Residents of Dixon and Lee County might understandably be on the edge of their seats awaiting the outcome of several unresolved mysteries.
What form of local government will Dixon choose?
How much, if anything, will the city recoup in its lawsuits against bankers and accountants over the $54 million Crundwell scandal?
Where will the Lee County Board get money to supplement its annual operating budget when its landfill income drops by as much as $1 million a year?
We might not know until the election of November 2014 whether the current commission style of city government will survive reform efforts.
And those lawsuits could drag on for years.
But come Jan. 1, the county’s landfill contract expires and that reliable annual revenue will take a hit.
That impending fiscal crunch has not, however, seemed to concern the County Board.
Based on preliminary discussions about the 2014 spending plan, it appears the county will again dip into its landfill revenue to fully fund the operations budget, for which spending has exceeded tax revenue for years. During the current budget year, about $600,000 from landfill income is helping to cover the county’s $8.3 million general fund.

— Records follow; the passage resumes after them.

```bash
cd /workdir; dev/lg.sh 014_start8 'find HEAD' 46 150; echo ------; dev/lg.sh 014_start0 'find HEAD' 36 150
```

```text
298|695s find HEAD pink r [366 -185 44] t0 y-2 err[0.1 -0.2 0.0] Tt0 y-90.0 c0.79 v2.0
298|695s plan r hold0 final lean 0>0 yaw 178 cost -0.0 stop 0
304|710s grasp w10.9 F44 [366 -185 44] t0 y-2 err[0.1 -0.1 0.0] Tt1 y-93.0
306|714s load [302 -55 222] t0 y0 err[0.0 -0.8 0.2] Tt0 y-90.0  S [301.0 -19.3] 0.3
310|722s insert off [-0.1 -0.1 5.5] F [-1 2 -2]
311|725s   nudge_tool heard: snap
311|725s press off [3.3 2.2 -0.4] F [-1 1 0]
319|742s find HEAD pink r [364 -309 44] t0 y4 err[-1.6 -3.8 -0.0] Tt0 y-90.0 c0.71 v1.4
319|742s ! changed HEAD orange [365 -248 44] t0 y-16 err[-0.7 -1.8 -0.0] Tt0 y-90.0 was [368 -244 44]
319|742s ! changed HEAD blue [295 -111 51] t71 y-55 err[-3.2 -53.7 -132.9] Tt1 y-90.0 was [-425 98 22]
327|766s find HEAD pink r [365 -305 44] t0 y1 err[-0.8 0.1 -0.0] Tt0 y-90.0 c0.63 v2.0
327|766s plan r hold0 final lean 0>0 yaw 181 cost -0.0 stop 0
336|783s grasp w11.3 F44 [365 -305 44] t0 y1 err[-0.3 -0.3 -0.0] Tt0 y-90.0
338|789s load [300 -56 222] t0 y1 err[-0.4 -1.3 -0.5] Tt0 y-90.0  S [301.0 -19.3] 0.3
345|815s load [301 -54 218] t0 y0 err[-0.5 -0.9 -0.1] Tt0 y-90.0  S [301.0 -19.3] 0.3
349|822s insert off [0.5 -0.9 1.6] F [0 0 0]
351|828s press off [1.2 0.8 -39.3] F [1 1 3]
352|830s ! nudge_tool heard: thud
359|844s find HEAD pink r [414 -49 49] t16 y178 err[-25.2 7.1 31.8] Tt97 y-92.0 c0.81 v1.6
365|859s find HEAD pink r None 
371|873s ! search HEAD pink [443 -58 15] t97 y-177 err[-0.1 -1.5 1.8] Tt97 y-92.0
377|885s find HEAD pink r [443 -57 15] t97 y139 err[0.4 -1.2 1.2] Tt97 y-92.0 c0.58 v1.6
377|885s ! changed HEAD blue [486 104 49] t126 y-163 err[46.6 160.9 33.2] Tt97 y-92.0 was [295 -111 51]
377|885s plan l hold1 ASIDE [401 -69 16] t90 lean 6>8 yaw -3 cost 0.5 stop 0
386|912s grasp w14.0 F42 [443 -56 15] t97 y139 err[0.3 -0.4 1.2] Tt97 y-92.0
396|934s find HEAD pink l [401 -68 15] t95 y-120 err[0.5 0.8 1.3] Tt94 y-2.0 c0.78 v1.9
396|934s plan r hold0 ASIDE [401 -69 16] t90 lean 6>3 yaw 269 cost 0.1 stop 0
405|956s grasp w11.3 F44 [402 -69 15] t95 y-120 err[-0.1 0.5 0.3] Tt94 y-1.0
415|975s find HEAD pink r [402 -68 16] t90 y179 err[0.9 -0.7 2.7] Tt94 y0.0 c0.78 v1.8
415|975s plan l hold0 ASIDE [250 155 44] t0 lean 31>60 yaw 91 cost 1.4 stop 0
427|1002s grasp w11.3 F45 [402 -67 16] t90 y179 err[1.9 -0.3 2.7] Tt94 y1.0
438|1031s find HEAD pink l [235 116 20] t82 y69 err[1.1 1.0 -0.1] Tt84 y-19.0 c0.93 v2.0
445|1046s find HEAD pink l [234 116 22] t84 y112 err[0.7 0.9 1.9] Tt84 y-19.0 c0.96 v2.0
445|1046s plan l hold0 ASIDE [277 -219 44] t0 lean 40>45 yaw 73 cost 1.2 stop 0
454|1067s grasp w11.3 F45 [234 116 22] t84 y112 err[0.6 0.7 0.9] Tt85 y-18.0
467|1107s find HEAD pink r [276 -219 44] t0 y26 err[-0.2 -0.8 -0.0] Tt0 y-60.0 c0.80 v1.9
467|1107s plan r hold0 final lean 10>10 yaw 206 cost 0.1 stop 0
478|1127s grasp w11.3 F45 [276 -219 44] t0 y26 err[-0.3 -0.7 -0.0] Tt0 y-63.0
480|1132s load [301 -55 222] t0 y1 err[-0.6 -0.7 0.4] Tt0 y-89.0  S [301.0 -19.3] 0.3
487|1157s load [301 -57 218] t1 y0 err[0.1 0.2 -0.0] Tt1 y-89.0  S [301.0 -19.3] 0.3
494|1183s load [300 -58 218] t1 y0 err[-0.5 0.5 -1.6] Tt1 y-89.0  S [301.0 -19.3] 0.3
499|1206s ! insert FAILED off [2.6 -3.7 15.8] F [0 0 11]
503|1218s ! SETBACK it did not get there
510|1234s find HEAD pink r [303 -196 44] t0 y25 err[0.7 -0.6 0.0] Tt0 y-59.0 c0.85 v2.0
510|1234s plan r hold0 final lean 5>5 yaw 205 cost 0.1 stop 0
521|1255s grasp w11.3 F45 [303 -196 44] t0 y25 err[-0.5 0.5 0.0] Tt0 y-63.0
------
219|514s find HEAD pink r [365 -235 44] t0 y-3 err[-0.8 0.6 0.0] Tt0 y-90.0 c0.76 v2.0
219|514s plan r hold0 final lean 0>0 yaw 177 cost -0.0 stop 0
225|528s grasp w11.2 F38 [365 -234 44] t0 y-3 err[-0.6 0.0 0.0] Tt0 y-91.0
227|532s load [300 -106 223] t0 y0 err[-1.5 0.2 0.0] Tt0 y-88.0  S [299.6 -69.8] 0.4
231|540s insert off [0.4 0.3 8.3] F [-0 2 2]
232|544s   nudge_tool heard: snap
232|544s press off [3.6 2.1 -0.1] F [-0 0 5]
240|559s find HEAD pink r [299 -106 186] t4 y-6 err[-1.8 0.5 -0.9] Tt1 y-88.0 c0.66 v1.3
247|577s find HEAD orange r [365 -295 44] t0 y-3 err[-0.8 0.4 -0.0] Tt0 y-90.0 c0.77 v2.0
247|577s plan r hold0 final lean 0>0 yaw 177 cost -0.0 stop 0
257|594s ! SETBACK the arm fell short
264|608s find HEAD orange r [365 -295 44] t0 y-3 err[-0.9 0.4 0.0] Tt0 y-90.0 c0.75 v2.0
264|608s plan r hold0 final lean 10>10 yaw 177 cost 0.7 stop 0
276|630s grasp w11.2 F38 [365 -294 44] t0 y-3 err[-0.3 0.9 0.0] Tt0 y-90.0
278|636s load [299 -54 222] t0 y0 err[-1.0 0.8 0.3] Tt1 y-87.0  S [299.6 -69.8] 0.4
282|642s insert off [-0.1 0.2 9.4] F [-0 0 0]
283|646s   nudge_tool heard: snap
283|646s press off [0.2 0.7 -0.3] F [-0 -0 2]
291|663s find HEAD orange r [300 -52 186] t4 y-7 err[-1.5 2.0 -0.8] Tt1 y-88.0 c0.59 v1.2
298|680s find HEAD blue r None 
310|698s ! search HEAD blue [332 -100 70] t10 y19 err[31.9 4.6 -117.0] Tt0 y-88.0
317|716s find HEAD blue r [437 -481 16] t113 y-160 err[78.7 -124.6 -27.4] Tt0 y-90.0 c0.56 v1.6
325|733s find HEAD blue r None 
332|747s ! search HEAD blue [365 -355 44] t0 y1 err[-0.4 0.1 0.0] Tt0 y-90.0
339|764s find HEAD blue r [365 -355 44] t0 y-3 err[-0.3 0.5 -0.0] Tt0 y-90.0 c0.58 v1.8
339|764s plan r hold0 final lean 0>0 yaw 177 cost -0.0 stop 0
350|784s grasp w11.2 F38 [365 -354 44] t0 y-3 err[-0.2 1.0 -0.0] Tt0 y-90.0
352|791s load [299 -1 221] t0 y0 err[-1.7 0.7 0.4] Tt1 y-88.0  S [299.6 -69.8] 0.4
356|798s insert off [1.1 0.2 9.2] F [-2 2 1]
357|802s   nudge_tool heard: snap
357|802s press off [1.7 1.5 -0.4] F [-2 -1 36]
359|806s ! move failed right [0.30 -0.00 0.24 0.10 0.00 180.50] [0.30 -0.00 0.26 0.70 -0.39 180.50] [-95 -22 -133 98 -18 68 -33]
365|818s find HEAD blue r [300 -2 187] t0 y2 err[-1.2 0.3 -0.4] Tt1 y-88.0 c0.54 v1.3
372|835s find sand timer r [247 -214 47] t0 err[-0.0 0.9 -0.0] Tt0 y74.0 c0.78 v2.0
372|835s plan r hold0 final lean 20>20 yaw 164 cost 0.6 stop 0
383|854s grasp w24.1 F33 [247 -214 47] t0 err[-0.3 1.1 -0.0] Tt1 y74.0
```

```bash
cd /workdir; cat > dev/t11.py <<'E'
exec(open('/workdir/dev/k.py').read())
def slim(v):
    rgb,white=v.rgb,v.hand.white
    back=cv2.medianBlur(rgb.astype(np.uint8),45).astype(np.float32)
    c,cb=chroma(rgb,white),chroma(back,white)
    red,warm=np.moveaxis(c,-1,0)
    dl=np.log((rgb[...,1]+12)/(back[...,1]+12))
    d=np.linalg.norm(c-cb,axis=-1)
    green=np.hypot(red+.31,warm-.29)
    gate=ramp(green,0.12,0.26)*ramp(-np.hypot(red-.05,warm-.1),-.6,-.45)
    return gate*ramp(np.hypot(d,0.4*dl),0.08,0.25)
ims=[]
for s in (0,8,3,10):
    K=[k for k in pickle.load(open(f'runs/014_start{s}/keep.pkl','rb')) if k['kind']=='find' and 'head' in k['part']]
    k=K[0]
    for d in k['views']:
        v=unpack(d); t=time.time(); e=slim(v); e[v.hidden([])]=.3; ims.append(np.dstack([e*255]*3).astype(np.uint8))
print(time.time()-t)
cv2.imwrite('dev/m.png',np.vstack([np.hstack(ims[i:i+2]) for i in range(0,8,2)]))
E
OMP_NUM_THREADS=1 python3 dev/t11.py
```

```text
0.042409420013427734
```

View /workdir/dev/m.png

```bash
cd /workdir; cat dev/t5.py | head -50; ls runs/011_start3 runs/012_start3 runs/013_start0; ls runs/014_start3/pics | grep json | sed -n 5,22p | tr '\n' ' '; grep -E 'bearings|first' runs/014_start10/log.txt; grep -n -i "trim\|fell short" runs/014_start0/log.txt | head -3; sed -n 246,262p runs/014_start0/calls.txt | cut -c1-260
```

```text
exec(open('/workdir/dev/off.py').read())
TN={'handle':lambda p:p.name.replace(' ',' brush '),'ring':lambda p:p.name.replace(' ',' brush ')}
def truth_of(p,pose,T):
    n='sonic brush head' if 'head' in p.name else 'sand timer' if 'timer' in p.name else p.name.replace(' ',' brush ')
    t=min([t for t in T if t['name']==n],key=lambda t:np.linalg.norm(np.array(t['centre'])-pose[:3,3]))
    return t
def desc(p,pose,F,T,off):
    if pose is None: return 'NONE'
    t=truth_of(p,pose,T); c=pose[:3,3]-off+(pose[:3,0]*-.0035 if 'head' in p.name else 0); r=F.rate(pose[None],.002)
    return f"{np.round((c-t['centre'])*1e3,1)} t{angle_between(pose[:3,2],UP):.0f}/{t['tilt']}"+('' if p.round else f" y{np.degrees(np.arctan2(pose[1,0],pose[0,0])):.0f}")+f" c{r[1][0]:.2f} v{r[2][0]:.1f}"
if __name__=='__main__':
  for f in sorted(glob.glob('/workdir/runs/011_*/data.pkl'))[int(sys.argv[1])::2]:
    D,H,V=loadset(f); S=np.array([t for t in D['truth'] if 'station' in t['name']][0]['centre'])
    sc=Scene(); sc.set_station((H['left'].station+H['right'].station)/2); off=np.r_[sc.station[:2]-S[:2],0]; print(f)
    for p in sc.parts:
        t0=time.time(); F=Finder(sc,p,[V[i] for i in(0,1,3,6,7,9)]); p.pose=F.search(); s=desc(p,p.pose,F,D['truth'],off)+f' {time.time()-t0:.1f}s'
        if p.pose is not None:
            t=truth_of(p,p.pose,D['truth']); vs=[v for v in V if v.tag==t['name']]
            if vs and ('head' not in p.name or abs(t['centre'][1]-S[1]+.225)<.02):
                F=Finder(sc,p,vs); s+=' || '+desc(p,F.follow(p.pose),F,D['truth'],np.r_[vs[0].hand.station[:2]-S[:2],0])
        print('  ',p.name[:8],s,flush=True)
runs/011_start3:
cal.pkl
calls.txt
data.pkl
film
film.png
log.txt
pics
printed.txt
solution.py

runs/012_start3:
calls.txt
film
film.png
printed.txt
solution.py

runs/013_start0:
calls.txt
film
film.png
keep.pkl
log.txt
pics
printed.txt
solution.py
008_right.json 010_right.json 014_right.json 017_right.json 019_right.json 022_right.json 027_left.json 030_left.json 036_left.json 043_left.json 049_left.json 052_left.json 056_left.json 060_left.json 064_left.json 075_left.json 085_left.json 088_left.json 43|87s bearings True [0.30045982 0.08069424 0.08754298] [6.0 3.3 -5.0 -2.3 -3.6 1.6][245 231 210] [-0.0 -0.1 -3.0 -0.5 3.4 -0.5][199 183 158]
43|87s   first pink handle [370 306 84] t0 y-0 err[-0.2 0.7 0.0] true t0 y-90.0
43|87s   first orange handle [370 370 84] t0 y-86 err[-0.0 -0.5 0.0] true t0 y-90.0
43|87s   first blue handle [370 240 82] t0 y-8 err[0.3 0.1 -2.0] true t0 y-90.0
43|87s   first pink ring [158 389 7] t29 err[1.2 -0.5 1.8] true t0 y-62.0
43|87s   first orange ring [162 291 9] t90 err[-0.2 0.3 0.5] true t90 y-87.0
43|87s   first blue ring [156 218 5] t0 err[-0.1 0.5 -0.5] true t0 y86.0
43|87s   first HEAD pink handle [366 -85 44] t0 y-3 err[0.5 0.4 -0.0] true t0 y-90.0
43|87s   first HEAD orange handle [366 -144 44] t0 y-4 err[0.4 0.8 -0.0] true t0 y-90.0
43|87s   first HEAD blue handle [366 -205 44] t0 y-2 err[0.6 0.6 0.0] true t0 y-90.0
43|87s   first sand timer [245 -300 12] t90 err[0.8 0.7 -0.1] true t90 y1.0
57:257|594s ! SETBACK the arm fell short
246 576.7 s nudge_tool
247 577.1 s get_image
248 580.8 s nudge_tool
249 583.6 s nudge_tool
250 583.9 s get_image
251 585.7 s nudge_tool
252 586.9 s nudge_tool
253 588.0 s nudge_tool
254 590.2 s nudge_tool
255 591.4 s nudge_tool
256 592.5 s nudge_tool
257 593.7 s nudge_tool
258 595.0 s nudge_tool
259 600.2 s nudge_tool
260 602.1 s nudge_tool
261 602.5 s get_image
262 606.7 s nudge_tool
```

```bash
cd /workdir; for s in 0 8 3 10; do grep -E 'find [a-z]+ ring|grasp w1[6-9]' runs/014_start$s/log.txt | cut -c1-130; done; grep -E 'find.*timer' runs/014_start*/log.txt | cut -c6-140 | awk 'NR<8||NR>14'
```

Even though the county’s contract with the landfill owner, Republic Services, expires at the end of this year, there is no imminent danger that the county will be unable to fully fund all departments and services. In fact, the capital projects fund, where landfill revenue is deposited, should have a balance of about $4.5 million by the end of this year.
But that fund has been getting about $1.8 million a year from Republic for years – and the county has been using that capital expenses budget to support operations for years. What are the long-term consequences of that income dropping, perhaps by $1 million a year? What if that capital projects fund is needed for something like, ... oh, capital projects?
That impending revenue shortfall certainty hasn’t deterred the County Board in recent years from ignoring its own hiring freeze to add employees and disregarding its planned pay freeze to continue giving raises – the kinds of practices that would make a private business nervous.
And then there are actual projects for which capital funds are intended. Those include replacement of the county’s leaky, undersized 43-year-old jail, which Sheriff John Varga estimates could cost up to $20 million. Suddenly, a $4.5 million balance in the capital projects fund seems inadequate to prop up the operations budget for very long.
The County Board’s chairman, Rick Ketchum, has said he does not expect any spending cuts for 2014. And that means the capital projects fund will be drained just a little bit more.
In the coming weeks, as the board considers the 2014 budget, it would be a good time to clue in taxpayers as to what is the long-term plan to fund county government.
If the county continues to increase its spending, and it has no prospects for new revenue to replace what will be lost in the landfill contract, what is the plan? Is a drastic cut in services anticipated?
Even those of us who love a good mystery like to know, before too long, how it’s going to end – especially when there are prospects that it will end badly for all concerned.